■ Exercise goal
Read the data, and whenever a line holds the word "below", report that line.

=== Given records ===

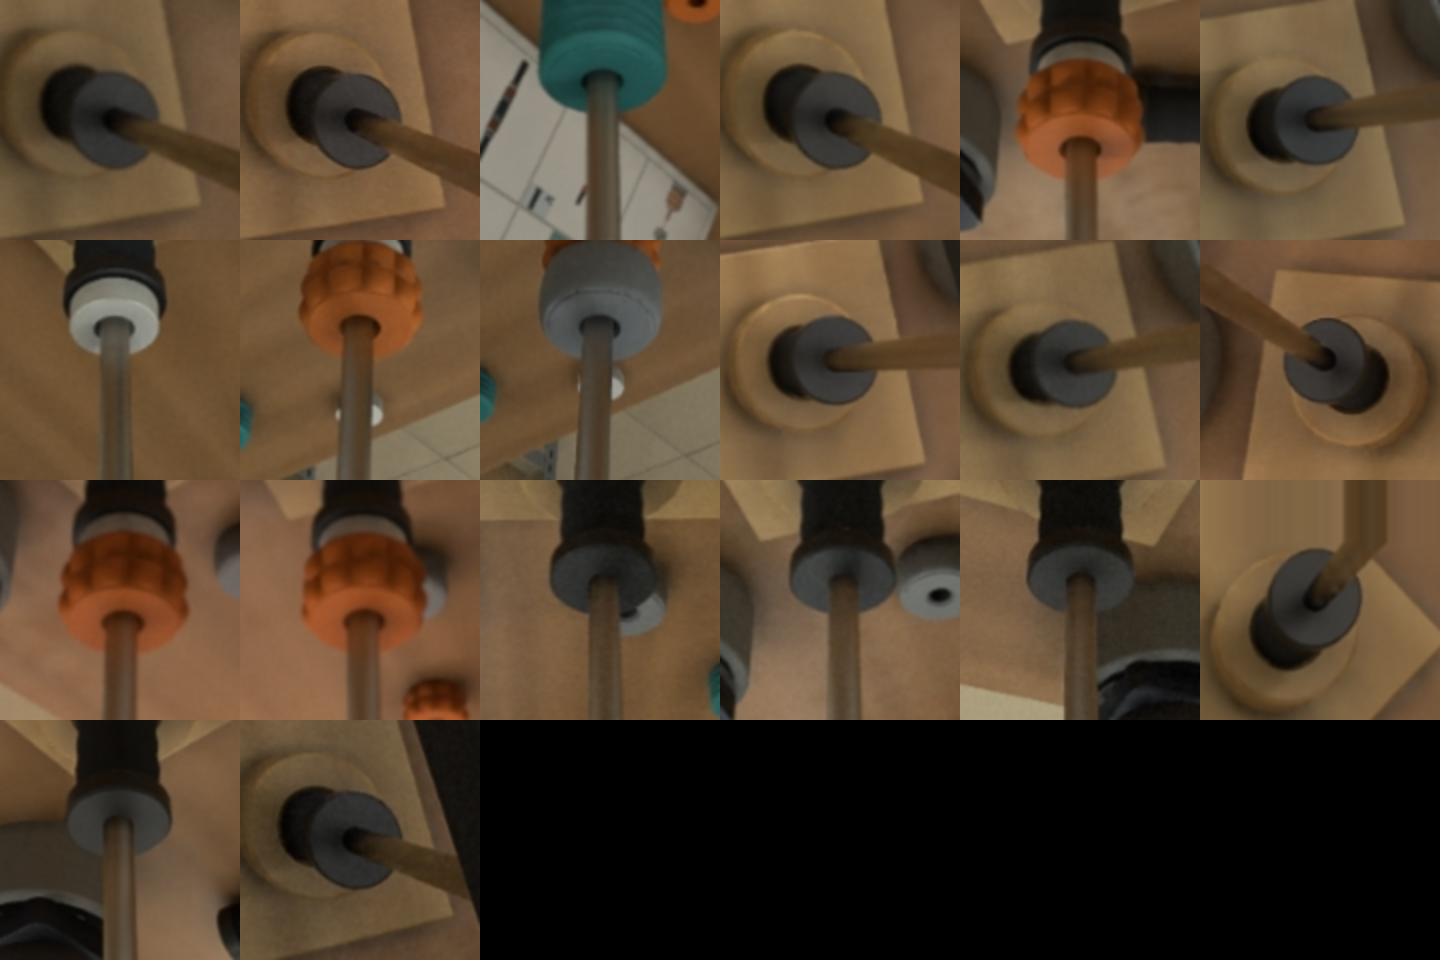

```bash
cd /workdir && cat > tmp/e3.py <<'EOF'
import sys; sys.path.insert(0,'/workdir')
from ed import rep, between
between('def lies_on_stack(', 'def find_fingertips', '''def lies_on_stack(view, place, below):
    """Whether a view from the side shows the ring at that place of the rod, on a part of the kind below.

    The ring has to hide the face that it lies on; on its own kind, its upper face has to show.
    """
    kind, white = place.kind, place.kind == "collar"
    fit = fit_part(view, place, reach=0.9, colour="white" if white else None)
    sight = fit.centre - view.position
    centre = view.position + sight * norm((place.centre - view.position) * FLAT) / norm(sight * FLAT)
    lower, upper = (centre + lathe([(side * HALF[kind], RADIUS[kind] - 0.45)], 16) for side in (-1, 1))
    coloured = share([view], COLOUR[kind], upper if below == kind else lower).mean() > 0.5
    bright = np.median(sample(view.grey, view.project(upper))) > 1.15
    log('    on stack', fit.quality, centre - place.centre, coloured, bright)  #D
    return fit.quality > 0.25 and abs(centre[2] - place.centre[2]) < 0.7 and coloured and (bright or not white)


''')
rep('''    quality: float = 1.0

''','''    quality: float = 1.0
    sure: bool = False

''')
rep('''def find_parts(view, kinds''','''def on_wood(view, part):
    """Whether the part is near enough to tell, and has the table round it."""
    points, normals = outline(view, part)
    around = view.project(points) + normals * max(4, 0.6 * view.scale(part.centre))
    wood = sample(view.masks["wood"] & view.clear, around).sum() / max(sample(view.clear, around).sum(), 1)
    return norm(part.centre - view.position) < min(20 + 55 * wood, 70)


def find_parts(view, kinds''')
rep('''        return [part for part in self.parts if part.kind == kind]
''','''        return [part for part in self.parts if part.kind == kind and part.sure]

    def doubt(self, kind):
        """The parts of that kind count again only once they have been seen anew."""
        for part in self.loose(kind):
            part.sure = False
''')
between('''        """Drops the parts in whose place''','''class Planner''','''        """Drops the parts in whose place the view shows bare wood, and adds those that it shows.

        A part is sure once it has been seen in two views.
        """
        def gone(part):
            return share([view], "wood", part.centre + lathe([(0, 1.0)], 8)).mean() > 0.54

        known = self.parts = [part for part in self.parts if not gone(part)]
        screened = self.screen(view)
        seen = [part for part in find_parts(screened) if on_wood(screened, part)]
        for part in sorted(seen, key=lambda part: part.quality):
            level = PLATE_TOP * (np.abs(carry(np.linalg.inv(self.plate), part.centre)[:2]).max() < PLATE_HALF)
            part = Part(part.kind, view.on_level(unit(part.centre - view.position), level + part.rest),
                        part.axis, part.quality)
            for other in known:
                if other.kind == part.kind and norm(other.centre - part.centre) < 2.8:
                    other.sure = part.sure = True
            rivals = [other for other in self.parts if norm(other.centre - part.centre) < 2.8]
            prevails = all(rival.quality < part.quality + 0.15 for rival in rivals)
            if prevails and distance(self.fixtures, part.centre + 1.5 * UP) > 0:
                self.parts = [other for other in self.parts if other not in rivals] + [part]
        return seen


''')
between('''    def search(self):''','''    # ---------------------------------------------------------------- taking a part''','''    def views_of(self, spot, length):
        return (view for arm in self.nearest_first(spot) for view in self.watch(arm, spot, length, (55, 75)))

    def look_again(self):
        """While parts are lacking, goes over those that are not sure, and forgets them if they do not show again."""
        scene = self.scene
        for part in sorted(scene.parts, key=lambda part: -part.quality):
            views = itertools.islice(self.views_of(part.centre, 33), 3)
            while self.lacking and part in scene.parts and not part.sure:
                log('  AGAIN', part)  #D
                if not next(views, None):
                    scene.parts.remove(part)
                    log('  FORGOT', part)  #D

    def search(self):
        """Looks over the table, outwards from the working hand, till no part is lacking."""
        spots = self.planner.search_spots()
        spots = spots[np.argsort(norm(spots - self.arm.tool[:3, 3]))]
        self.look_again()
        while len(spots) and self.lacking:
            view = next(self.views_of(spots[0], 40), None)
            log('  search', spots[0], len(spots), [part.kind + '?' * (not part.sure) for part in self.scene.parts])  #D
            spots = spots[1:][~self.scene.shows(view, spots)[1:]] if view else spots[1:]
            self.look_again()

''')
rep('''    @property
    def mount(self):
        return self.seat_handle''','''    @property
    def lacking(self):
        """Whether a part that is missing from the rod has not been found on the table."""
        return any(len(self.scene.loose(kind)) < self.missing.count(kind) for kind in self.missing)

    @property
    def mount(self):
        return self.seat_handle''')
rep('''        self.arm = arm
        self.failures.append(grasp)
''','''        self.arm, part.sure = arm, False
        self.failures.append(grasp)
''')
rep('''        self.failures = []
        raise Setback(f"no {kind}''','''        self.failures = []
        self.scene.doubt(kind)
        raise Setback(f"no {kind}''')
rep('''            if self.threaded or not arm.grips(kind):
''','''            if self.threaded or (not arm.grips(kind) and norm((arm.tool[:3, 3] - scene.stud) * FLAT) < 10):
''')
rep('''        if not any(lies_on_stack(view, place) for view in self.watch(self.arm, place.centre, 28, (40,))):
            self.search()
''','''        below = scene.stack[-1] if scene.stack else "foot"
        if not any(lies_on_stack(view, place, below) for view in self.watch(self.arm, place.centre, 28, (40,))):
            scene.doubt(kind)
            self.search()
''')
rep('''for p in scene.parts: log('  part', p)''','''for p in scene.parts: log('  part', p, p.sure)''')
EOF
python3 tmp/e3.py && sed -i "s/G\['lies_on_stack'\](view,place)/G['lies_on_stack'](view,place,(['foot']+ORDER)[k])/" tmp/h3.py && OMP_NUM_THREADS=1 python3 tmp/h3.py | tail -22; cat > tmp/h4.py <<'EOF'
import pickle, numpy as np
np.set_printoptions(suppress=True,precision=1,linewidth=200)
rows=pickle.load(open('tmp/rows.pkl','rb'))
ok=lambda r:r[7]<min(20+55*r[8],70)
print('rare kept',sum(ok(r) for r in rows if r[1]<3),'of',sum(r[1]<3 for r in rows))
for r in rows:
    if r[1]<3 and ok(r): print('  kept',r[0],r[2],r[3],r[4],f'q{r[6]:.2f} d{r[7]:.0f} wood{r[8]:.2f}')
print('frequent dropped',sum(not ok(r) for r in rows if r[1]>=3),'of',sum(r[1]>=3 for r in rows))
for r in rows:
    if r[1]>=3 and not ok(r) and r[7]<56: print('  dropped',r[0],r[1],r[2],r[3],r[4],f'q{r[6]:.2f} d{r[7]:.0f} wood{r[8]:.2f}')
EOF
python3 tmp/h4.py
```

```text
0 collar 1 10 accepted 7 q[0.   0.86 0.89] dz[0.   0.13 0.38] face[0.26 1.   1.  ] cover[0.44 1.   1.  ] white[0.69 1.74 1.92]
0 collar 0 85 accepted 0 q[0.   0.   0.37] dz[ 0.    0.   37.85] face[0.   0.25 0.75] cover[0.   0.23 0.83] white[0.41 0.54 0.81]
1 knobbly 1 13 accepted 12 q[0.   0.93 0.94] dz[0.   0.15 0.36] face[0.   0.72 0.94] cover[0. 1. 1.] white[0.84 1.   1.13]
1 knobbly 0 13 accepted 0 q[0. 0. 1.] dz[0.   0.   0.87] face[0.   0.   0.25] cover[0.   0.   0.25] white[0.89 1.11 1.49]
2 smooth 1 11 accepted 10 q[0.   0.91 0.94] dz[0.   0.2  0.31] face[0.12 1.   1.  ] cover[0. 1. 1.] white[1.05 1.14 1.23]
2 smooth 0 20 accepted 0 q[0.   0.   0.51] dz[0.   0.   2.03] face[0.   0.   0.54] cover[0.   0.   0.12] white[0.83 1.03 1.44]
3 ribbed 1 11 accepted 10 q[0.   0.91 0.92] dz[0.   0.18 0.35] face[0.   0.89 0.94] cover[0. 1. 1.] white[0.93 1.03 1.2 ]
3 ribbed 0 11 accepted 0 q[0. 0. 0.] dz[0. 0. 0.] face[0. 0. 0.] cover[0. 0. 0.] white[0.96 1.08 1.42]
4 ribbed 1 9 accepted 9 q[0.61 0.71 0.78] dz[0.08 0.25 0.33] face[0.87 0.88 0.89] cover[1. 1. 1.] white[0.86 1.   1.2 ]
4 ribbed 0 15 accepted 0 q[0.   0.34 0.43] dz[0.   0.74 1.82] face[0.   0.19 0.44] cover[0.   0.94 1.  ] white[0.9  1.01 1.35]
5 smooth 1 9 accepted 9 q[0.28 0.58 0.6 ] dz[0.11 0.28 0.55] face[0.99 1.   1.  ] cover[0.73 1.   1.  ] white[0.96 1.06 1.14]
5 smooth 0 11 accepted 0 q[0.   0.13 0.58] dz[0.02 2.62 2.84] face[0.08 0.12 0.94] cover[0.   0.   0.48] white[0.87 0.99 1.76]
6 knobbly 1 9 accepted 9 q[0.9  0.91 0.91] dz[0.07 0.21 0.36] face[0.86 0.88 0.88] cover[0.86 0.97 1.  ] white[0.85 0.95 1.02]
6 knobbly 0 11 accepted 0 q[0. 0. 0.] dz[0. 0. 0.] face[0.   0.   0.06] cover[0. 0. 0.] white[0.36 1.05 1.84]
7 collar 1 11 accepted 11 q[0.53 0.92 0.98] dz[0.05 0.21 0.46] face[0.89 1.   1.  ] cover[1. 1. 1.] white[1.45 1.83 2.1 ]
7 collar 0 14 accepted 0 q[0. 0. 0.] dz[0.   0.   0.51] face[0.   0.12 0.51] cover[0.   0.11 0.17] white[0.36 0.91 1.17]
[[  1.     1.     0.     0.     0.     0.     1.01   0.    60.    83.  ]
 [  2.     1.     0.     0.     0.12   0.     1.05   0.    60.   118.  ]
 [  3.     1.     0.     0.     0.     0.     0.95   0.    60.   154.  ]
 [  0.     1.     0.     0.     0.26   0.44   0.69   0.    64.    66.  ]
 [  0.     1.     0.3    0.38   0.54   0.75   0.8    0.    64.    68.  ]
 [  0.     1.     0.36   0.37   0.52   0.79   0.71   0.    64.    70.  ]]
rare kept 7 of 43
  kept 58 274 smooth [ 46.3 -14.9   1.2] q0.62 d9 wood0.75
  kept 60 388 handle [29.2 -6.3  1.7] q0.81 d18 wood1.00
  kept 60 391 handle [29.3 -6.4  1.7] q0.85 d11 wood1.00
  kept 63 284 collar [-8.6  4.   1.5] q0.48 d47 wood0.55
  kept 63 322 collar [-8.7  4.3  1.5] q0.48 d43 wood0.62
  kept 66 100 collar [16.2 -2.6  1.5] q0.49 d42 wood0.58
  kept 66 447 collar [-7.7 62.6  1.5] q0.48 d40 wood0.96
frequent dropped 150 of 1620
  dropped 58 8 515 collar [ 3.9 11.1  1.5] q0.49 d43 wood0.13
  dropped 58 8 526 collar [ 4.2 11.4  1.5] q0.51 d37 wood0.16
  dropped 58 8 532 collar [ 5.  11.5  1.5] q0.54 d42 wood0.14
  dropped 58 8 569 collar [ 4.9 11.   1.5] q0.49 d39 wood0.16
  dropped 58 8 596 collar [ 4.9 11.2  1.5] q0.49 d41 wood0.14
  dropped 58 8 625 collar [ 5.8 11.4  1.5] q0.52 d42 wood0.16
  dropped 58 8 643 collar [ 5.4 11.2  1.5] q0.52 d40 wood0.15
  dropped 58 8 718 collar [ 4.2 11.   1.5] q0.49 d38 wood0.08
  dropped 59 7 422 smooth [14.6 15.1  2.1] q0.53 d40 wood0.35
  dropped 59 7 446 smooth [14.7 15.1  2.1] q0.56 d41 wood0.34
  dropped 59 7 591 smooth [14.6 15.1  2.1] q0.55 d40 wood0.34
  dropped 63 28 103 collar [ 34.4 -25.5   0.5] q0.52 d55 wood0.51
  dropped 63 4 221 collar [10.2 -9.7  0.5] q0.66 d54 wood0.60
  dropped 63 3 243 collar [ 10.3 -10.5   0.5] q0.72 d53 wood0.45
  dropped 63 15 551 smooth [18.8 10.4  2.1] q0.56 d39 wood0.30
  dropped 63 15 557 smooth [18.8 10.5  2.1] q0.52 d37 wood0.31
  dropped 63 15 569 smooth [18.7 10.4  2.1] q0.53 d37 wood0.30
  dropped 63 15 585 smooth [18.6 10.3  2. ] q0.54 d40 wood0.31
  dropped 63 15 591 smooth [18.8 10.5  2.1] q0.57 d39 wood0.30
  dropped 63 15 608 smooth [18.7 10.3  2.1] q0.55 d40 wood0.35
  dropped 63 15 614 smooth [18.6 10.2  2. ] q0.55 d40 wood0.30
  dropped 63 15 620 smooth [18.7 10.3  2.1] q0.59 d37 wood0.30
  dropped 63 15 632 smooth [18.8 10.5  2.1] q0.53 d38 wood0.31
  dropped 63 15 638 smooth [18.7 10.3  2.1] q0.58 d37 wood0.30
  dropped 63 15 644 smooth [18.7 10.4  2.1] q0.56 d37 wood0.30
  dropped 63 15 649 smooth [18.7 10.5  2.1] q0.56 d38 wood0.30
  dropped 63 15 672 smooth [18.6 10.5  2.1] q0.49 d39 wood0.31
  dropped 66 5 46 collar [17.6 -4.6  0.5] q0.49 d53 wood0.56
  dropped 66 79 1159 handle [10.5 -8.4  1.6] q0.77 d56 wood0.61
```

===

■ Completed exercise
between('def lies_on_stack(', 'def find_fingertips', '''def lies_on_stack(view, place, below):
    """Whether a view from the side shows the ring at that place of the rod, on a part of the kind below.
    coloured = share([view], COLOUR[kind], upper if below == kind else lower).mean() > 0.5
''','''        below = scene.stack[-1] if scene.stack else "foot"
        if not any(lies_on_stack(view, place, below) for view in self.watch(self.arm, place.centre, 28, (40,))):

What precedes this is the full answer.